Originally, the human resources consulting firm Condrey & Associates had been asked to complete only the “public safety” portion of a compensation study by this month, so that the council might vote on recommended raises for Statesboro Police Department officers and Statesboro Fire Department firefighters to go into effect in January. Then the firm was to complete the study for other departments in time for any resulting raises to be adopted with the next fiscal year’s budget and go into effect July 1.

However, the entire study had been completed before the Tuesday, Dec. 5, City Council meeting. So city Human Resources Director Demetrius Bynes summarized the study conclusions, and West gave a brief financial analysis. The consulting firm’s president, Stephen E. Condrey, Ph.D., and vice president, Jan Hansford, participated remotely, appearing beside on screens beside the slideshow.

 

‘War for Talent’

The first thing Bynes talked about was how unemployment remains low. As he showed with a graph, Georgia’s rate reached 3.4% in September and October, having increased gradually since May after remaining at 3.1% for seven months, through April.

“There is a small percentage of people that are not working. So what we’re seeing is what I call the ‘War for Talent,’” Bynes said. “Employers all over this county, this region, the state of Georgia, this country are battling for quality employees.”

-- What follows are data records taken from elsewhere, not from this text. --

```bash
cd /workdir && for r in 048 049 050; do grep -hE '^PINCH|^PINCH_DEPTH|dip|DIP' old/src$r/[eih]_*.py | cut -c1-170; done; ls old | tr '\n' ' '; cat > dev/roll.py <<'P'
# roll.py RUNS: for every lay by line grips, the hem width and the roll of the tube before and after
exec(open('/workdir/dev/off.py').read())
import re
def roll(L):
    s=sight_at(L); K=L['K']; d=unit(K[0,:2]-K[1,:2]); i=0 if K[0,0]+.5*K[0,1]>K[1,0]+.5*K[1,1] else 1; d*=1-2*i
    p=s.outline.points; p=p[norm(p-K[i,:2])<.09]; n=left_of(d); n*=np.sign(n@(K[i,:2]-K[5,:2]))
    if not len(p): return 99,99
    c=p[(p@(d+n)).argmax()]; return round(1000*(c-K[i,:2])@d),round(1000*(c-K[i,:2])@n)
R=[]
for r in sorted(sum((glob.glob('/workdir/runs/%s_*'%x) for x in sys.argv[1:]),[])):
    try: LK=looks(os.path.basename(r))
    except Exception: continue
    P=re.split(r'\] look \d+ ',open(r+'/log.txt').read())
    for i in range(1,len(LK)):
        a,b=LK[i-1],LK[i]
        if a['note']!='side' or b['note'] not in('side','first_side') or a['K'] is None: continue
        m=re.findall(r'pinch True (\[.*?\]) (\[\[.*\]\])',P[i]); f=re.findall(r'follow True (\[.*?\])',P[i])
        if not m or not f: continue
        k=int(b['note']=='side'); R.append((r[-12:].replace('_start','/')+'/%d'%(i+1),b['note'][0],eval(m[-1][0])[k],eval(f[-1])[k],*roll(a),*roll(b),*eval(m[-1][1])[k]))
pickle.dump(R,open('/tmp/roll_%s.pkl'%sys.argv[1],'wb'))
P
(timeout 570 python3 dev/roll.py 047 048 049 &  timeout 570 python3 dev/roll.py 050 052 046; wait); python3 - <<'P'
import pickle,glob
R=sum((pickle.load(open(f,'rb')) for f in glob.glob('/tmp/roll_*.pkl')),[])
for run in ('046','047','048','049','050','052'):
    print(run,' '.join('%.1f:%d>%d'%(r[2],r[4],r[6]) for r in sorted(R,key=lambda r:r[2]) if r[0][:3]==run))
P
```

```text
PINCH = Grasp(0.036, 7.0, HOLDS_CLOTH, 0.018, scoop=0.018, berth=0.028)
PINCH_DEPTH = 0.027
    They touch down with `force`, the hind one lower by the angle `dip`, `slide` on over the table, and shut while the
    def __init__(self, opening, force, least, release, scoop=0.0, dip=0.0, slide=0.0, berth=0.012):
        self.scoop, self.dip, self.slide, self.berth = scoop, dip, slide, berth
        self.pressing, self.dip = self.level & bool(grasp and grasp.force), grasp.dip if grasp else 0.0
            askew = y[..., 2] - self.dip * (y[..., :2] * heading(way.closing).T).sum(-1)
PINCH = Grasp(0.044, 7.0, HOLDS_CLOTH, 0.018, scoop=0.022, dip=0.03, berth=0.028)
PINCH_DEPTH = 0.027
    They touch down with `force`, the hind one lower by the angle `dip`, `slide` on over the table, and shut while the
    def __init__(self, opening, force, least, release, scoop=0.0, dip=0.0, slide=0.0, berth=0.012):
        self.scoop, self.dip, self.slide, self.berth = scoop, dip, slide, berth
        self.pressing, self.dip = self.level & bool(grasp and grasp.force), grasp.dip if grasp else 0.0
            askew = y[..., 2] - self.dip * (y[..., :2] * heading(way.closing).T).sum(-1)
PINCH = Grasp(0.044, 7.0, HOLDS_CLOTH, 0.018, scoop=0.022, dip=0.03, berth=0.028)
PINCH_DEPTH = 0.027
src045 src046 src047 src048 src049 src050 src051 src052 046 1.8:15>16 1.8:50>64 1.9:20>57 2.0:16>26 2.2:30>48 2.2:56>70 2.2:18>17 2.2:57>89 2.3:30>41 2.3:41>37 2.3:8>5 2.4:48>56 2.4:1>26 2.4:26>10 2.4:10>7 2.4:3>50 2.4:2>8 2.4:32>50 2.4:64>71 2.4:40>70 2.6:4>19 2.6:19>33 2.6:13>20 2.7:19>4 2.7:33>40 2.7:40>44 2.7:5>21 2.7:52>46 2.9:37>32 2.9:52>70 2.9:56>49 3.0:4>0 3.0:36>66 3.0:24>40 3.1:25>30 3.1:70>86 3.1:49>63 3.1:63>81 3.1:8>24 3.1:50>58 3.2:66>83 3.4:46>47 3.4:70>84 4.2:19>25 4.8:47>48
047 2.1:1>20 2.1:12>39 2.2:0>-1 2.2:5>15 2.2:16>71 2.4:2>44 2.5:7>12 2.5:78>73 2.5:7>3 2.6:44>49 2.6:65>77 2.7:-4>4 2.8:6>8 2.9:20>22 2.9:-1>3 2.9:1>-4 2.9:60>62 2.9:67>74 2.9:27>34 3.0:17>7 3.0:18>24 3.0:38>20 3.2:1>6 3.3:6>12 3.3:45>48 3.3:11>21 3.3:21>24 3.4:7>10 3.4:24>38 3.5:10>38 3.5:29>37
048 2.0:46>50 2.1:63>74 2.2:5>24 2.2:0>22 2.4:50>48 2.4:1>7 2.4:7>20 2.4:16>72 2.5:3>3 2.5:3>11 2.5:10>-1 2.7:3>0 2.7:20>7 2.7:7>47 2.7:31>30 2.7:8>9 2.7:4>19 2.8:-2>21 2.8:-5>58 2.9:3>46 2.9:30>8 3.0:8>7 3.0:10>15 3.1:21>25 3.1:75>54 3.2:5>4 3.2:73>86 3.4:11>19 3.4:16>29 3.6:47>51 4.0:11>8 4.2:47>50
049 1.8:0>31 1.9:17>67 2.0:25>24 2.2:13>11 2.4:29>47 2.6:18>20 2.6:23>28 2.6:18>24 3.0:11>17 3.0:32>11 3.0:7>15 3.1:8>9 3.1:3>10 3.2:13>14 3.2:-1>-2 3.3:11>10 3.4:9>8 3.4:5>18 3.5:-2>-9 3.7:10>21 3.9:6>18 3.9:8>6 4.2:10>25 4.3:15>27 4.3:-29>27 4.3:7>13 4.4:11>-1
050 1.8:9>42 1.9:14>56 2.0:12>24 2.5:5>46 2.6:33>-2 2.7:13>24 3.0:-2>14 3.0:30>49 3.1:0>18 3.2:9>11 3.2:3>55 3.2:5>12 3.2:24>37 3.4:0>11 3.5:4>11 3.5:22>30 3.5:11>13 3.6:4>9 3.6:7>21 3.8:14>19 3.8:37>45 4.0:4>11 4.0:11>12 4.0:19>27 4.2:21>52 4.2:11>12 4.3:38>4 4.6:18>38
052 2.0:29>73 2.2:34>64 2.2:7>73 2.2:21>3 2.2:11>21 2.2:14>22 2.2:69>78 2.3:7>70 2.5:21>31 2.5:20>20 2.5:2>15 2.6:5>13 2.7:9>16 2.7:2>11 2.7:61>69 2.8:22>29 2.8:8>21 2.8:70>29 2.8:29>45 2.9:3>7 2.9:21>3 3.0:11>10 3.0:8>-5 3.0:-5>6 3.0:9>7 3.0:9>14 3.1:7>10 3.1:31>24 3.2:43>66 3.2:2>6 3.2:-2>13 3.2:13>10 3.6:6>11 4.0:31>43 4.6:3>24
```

His presentation also cited data and conclusions from a labor market study that a different firm, Wadley Donovan Gutshaw Consulting LLC, recently completed for the Savannah Harbor-Interstate 16 Corridor Joint Development Authority, Gulfstream Aerospace and Georgia Power. As previously reported here, that study predicts that the region within a one-hour drive of the Hyundai Motor Group electric vehicle factory complex under construction in northern Bryan County will fall about 2,200 workers short of the needs of area industries by 2027.

Bynes and Penny cited competition from Hyundai and its supply manufacturers as driving a need to increase the city’s pay rates generally, as much to keep current city employees as to attract new ones.

 

Police concern

But Statesboro police had been singled out by city officials as in special need of a pay boost. After several years in which the department has struggled to fill all of its city-authorized officer positions only to experience recurrent turnover, Police Chief Mike Broadhead in October reported there were 17 vacancies – which still have not been filled – in the 79-officer force.

For comparison to Statesboro’s salaries, Condrey & Associates surveyed the Georgia cities of Canton, Carrolton, Covington, Dalton, Hinesville, Kennesaw, Lawrenceville, Pooler, Richmon Hill, Rincon, Rome and Savanah, plus the Bulloch County, Bryan County and Effingham County governments, about their pay scales for various jobs. The Georgia State Patrol and Georgia Ports Authority were also included for law enforcement salaries, Bynes noted.

Plan A represents 105%; Plan B, 102.5%; and Plan C, 100% of the “adjusted labor market” mean salaries, Bynes said.

To cite one key example, the Plan A police officer starting wage would, again, be $55,477; the Plan B officer starting wage, $54,215; and the Plan C officer wage, $52,955. This indicates that the average for police agencies surveyed was almost $53,000.

For current city employees, the “standard equity adjustment” suggested by the survey and recommended by Penny would provide a 2% pay increase for those with 1-3 years of service, a 4% increase for those with 4-6 years of service, and a 6% increase for those with 7-plus years.

This news story will be revised and updated with some other information for the Thursday, Dec. 7, Statesboro Herald print edition.